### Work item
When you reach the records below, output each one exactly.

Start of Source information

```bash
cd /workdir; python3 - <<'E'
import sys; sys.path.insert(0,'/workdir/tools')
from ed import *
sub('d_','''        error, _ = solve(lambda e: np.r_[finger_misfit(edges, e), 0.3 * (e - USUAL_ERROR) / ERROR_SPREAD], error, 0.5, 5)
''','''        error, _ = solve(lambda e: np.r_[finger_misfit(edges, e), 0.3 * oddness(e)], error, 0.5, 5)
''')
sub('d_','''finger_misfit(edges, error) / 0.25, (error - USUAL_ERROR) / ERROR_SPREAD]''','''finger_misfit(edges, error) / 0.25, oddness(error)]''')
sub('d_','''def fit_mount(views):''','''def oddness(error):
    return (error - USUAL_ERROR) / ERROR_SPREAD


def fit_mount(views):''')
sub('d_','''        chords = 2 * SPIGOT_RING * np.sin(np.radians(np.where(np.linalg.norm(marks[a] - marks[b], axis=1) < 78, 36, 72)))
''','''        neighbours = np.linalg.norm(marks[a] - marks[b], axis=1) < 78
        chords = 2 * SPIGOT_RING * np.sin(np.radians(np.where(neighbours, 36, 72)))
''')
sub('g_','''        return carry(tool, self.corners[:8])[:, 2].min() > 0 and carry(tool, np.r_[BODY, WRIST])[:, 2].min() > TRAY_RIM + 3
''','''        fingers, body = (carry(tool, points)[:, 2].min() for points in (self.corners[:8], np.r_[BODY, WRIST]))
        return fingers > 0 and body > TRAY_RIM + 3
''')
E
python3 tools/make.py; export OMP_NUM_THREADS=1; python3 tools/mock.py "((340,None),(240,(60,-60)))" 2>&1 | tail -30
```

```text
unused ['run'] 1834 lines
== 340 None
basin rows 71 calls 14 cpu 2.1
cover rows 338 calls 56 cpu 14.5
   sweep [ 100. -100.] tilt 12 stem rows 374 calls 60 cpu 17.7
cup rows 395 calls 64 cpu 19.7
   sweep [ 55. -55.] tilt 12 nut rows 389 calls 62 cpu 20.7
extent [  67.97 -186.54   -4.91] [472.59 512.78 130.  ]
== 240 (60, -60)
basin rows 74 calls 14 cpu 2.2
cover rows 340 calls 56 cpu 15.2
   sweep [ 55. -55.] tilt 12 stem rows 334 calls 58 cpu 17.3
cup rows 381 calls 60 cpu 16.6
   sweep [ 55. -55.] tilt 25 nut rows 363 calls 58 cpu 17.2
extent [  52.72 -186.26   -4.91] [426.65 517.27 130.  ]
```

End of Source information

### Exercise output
```bash
cd /workdir; python3 - <<'E'
import sys; sys.path.insert(0,'/workdir/tools')
from ed import *
sub('d_','''        error, _ = solve(lambda e: np.r_[finger_misfit(edges, e), 0.3 * (e - USUAL_ERROR) / ERROR_SPREAD], error, 0.5, 5)
''','''        error, _ = solve(lambda e: np.r_[finger_misfit(edges, e), 0.3 * oddness(e)], error, 0.5, 5)
''')
sub('d_','''finger_misfit(edges, error) / 0.25, (error - USUAL_ERROR) / ERROR_SPREAD]''','''finger_misfit(edges, error) / 0.25, oddness(error)]''')
sub('d_','''def fit_mount(views):''','''def oddness(error):
    return (error - USUAL_ERROR) / ERROR_SPREAD


def fit_mount(views):''')
sub('d_','''        chords = 2 * SPIGOT_RING * np.sin(np.radians(np.where(np.linalg.norm(marks[a] - marks[b], axis=1) < 78, 36, 72)))
''','''        neighbours = np.linalg.norm(marks[a] - marks[b], axis=1) < 78
        chords = 2 * SPIGOT_RING * np.sin(np.radians(np.where(neighbours, 36, 72)))
''')
sub('g_','''        return carry(tool, self.corners[:8])[:, 2].min() > 0 and carry(tool, np.r_[BODY, WRIST])[:, 2].min() > TRAY_RIM + 3
''','''        fingers, body = (carry(tool, points)[:, 2].min() for points in (self.corners[:8], np.r_[BODY, WRIST]))
        return fingers > 0 and body > TRAY_RIM + 3
''')
E
python3 tools/make.py; export OMP_NUM_THREADS=1; python3 tools/mock.py "((340,None),(240,(60,-60)))" 2>&1 | tail -30
```

```text
unused ['run'] 1834 lines
== 340 None
basin rows 71 calls 14 cpu 2.1
cover rows 338 calls 56 cpu 14.5
   sweep [ 100. -100.] tilt 12 stem rows 374 calls 60 cpu 17.7
cup rows 395 calls 64 cpu 19.7
   sweep [ 55. -55.] tilt 12 nut rows 389 calls 62 cpu 20.7
extent [  67.97 -186.54   -4.91] [472.59 512.78 130.  ]
== 240 (60, -60)
basin rows 74 calls 14 cpu 2.2
cover rows 340 calls 56 cpu 15.2
   sweep [ 55. -55.] tilt 12 stem rows 334 calls 58 cpu 17.3
cup rows 381 calls 60 cpu 16.6
   sweep [ 55. -55.] tilt 25 nut rows 363 calls 58 cpu 17.2
extent [  52.72 -186.26   -4.91] [426.65 517.27 130.  ]
```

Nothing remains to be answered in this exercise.